一応筋トレを毎日やってるののだが、筋肉がつきにくい体質のせいか中々記録が伸びなかった。ジャンプ力と空中バランスには自信があるが、身長は173cmと平凡なので、このチームでは評価はされにくいらしい。
小さいパス回しでボールを支配する戦術のポゼッションサッカーではワタルの得意なボールタッチ能力は輝くが、その正反対をゆくカウンターサッカーではワタル達の武器はそれ程重要視されない。

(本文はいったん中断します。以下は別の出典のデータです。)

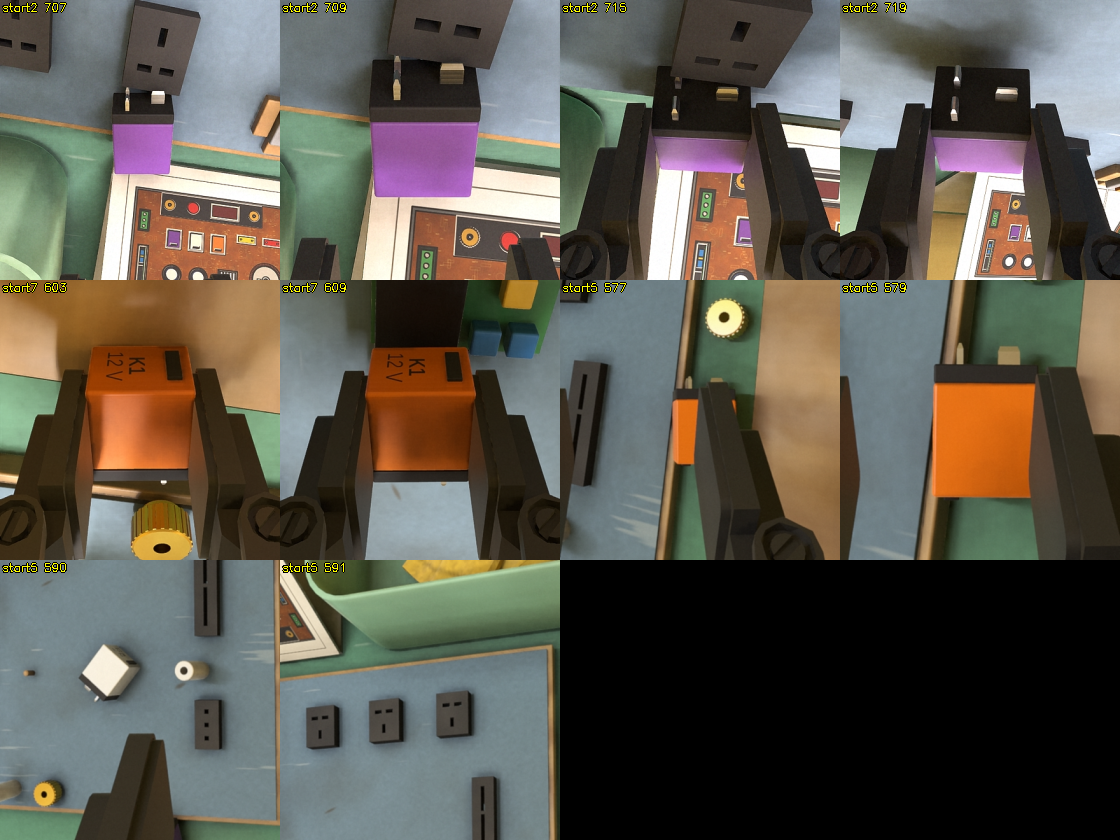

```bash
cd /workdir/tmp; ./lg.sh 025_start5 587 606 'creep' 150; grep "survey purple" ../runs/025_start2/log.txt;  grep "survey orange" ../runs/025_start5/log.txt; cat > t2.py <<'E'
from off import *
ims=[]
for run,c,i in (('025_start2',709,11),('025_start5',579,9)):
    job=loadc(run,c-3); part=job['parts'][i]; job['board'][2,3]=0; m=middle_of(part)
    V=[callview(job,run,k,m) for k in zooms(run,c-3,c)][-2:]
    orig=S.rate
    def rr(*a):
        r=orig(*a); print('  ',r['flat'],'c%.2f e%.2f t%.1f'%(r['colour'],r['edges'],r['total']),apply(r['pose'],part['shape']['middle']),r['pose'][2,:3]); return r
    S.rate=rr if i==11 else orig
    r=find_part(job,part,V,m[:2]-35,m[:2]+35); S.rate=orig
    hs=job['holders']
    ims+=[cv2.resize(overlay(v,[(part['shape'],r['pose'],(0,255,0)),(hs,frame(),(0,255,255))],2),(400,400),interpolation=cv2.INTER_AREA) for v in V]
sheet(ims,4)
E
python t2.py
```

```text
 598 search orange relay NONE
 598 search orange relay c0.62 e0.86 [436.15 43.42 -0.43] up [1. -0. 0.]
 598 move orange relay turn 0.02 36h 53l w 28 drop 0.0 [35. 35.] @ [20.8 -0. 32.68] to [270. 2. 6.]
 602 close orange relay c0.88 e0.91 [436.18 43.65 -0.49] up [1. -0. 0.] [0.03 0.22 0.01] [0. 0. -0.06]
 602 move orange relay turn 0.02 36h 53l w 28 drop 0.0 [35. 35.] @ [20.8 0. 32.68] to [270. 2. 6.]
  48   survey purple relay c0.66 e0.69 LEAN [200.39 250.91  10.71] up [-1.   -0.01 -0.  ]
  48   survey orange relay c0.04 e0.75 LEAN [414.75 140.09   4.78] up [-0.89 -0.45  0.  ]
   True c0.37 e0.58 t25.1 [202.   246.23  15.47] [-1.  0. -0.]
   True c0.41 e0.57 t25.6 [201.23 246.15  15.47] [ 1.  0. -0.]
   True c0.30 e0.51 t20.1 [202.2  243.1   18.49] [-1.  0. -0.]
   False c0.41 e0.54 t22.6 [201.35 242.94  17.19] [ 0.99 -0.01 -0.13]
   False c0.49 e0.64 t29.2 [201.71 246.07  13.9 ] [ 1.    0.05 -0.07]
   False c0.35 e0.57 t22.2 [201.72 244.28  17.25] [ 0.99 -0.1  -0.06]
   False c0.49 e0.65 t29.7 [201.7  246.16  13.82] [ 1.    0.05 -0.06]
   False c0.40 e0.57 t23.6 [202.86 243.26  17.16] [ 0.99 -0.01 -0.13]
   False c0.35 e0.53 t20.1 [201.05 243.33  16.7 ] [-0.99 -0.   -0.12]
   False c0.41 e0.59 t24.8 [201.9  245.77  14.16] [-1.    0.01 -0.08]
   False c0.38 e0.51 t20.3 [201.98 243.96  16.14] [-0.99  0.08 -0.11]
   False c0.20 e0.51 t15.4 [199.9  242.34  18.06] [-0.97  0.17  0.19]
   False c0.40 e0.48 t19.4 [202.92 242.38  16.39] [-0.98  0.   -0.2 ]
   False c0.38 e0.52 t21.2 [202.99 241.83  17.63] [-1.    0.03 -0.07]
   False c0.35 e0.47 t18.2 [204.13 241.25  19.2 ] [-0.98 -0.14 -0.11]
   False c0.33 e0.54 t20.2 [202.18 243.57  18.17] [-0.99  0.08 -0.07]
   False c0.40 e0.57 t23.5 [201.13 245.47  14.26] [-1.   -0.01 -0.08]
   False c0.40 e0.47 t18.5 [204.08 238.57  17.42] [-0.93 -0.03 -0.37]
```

つまりこれと弱いフィジカルがワタルと九狼がメンバーに選ばれて来なかった最大の理由だと思われる。
「はぁーあ。最後くらいインターハイに出たかったな。ワシのプロサッカー選手になって、巨乳女子アナと結婚する夢も明日で終わりかぁ……」
なんて不純な動機だ。いっそ清々しいな。
「明日選ばれなかったら九狼も夢を諦めるのか?」
「せやな。ホンマに悔しいけど、仕方あらへん。プロは諦めて地元で就職や……
も、ってことは吉城もか?」
いつもはお調子者の九狼だが、今は分かりやすく落ち込んでいる。
「ああ、そうだ。でも、最後のチャンスに全力で挑みたいと思っている」
「ハハッ、せやな。ワシも頑張るとするか……
ほな明日に備えて寝るとするわ。お休み」
「お休み」
九狼も同じことで悩んでるんだと知って少し気が楽になった。
「そうだ。諦めてたまるものか……」
ワタルは小さく、しかし力強く呟き目を閉じ、すぐに深い眠りに落ちていった。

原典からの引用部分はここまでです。